To evaluate the efficacy and safety of prolonged thromboprophylaxis with LMWH for at least 1 month after abdominal or pelvic surgery with thromboprophylaxis administered during the in-hospital period only in preventing late VTE.

Search strategy: 

Electronic searches were performed January 2008 in the Medline, Embase, Lilacs, and the Cochrane Central Register of Controlled Trials. Abstract books from major congresses addressing thromboembolism were hand searched, as were reference lists from studies of relevance.

Selection criteria: 

We assessed both randomised and non-randomised controlled clinical trials comparing prolonged thromboprophylaxis with any anti-thrombotic agent with placebo and/or thromboprophylaxis during the admission period only. The patient population in the trials were patients undergoing abdominal or pelvic surgery. The outcome measures included VTE (deep venous thrombosis (DVT) or pulmonary embolism (PE)) as assessed by objective means (ascending bilateral venography, ultrasonography, pulmonary ventilation/perfusion scintigraphy, spiral CT scan or autopsy). Studies exclusively reporting on clinical diagnosis of VTE, without objective confirmation were excluded.

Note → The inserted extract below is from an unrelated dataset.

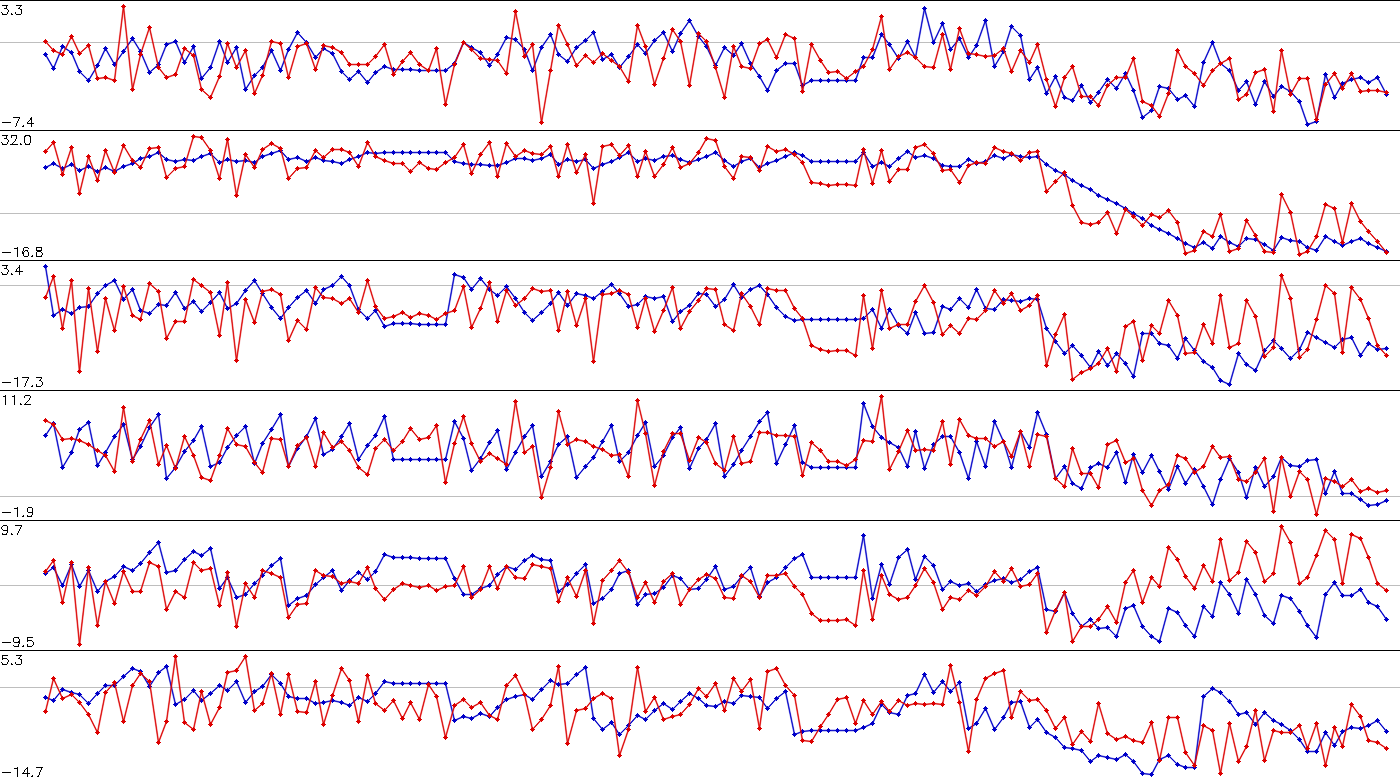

Data collection and analysis: 

The identification of studies and data extraction were performed by the authors. Outcomes were VTE (DVT or PE) assessed by objective means. Safety outcome were defined as bleeding complications and mortality within 3 months after surgery.

Main results: 

The search exclusively detected trials evaluating prolonged thromboprophylaxis with LMWH as compared to control or placebo. 133 studies were found in the searches, of which only 4 were found eligible for inclusion, and 129 were excluded. The incidence of overall VTE after major abdominal or pelvic surgery was 14.3% (95% confidence interval 11.2% - 17.8%) in the control group as compared to 6.1% (95% CI 4.0% - 8.7%) in the patients receiving out-of-hospital LMWH. This difference was statistically significant, Peto Odds Ratio 0.41 (95% CI 0.26 -0.63), P < 0.0005. Prolonged thromboprophylaxis with LMWH was also associated with a statistically significant reduction of even the incidence of symptomatic VTE from 1.7% (95% CI 0.8% - 3.4%) in the control group to 0.2 % (95% CI 0.0% - 1.2%) in patients receiving prolonged thromboprophylaxis, Peto Odds ratio 0.22 (95% CI 0.06 -0.80), P = 0.02. The respective incidence of bleeding in the control and LMWH group were 3.7% (95% CI 2.4% -5.5%) and 4.1% (95% CI 2.7% - 6.0%), Peto Odds ratio 1.11 (95% CI 0.62 - 1.97), P = 0.73. There was no significant heterogeneity detected as regards to outcome parameters reported in the included trials.